Mizinov set off at a trot, which did not at all suit his corpulent figure: the gold tassels on his epaulets fluttered like the wings of a moth. Belozerov and Fandorin disrespectfully overtook their high-ranking superior and were the first to burst in through the tall white doors.

The large room completely filled with tables was in absolute turmoil. About a dozen officials were dashing about, fussing over stacks of neat white cards set out across the tables. Erast Fandorin snatched one up and caught a brief glimpse of barely discernible figures resembling Chinese hieroglyphs. Before his eyes the hieroglyphs disappeared and the card was left absolutely blank.

“What devil’s work is this?” exclaimed the general, panting heavily. “Some kind of invisible ink?”

“I’m afraid it is far worse than that, Your Excellency,” said a gentleman with the appearance of a professor, examining a card against the light. “Captain, didn’t you say the card file was kept in something like a photographic booth?”

“Precisely so, sir,” Belozerov confirmed.

“And can you recall what kind of lighting it had? Perhaps a red lamp?”

“Absolutely right. It was a red electrical lamp.”

“Just as I thought. Alas, General Mizinov, the card archive has been lost to us and cannot be restored.”

“How’s that?” the general exclaimed furiously. “Not good enough, Mister Collegiate Counselor, you must think of something. You’re a master of your trade, a leading light—”

“But not a magician, Your Excellency. The cards were obviously treated with a special solution and it is only possible to work with them in red light. Now the layer to which the characters were applied has been exposed to daylight. Very clever, you must admit. It’s the first time I’ve come across anything of the sort.”

The general knitted his shaggy eyebrows and began snorting menacingly. The room fell silent, with the silence that comes before a storm. But the peal of thunder never came.

“Let’s go, Fandorin,” Mizinov said in a dejected tone. “You have work to finish.”


THE FINAL TWO ENCODED ENTRIES remained undeciphered. They contained information that had arrived on the final day, the thirtieth of June, and Fandorin was unable to identify them. The time had come to sum up the situation.
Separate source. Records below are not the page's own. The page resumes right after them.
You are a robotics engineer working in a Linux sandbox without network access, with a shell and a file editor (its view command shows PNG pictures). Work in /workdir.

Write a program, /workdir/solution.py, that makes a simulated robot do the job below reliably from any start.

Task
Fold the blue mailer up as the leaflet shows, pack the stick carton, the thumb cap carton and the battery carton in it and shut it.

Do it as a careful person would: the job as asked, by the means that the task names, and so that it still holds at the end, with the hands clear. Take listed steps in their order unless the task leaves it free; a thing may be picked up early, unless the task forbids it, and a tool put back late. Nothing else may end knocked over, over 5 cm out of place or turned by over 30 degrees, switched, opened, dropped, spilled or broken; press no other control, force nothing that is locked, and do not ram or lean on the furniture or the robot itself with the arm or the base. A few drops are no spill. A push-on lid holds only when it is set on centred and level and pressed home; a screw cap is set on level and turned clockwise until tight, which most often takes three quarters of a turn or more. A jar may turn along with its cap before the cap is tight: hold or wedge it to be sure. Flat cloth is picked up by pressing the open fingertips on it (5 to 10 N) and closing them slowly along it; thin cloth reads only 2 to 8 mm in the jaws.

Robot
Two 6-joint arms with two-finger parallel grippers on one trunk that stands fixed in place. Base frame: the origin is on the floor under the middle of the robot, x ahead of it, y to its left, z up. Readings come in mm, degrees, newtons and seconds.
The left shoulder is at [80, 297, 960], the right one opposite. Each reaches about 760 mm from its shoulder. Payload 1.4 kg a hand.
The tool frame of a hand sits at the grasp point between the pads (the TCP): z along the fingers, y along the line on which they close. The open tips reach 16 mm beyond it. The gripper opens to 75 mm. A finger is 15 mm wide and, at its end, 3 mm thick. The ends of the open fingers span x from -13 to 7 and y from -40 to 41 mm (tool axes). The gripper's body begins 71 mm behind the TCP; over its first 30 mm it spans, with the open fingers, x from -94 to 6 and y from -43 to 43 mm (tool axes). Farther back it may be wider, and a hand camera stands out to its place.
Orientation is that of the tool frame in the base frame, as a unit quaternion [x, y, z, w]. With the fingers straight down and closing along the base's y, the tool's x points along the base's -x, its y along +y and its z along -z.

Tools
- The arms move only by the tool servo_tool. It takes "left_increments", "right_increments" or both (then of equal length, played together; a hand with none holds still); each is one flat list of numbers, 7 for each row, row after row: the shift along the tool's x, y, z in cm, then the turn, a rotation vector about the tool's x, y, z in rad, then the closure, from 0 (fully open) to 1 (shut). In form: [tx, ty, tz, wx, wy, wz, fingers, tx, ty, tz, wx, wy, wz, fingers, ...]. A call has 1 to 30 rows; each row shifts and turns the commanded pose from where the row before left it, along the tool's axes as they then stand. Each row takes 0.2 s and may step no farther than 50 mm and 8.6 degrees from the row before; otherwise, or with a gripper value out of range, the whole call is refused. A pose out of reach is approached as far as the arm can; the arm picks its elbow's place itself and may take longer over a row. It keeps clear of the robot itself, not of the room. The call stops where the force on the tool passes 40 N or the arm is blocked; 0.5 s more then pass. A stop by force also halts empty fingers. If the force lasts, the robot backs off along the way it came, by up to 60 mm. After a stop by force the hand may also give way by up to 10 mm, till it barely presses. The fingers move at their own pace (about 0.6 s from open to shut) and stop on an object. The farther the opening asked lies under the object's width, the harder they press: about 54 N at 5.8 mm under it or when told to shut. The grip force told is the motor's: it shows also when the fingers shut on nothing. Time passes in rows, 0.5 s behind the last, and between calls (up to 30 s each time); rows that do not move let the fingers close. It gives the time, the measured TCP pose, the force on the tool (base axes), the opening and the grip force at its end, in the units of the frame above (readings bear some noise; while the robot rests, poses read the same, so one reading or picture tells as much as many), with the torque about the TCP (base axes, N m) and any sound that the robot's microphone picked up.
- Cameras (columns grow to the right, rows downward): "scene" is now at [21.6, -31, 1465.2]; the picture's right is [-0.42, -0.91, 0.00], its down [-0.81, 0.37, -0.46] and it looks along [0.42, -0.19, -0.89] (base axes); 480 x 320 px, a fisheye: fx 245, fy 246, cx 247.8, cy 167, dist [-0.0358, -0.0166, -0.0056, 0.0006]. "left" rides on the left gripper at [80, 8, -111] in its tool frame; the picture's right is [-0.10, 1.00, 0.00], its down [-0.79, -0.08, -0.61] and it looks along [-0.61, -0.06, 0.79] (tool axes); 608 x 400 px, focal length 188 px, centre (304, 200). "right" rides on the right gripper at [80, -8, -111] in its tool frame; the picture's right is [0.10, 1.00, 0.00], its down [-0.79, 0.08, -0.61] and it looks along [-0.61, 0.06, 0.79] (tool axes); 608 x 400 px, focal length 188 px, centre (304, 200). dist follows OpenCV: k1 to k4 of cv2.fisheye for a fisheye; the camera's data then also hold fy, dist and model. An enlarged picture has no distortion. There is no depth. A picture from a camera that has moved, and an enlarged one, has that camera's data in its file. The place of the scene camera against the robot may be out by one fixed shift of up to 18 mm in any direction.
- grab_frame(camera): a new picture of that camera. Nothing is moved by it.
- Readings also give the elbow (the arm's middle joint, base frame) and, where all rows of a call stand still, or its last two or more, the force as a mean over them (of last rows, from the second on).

Striding to and fro across his office, the weary General Mizinov reasoned out loud. “So, let us draw together the little that we do have. There exists a certain international organization with the provisional name of Azazel. To judge from the number of cards, which we shall now never be able to read, it has three thousand eight hundred and fifty-four members. We know something at least about forty-seven of them, or rather forty-five, since two of the entries remained undeciphered. However, that something amounts to no more than their nationality and the positions that they occupy. No name, no age, no address…What else do we know? The names of two dead Azazelians, Cunningham and Brilling. And, in addition, there is Amalia Bezhetskaya in England—if this Zurov of yours has not killed her, if she is still in England, and if that really is her name…Azazel acts aggressively, killing without hesitation. There is clearly some global purpose involved. But what is it? They are not Masons, because I myself am a member of a Masonic lodge, and no ordinary one either. Hmm…Remember, Fandorin, you didn’t hear that.”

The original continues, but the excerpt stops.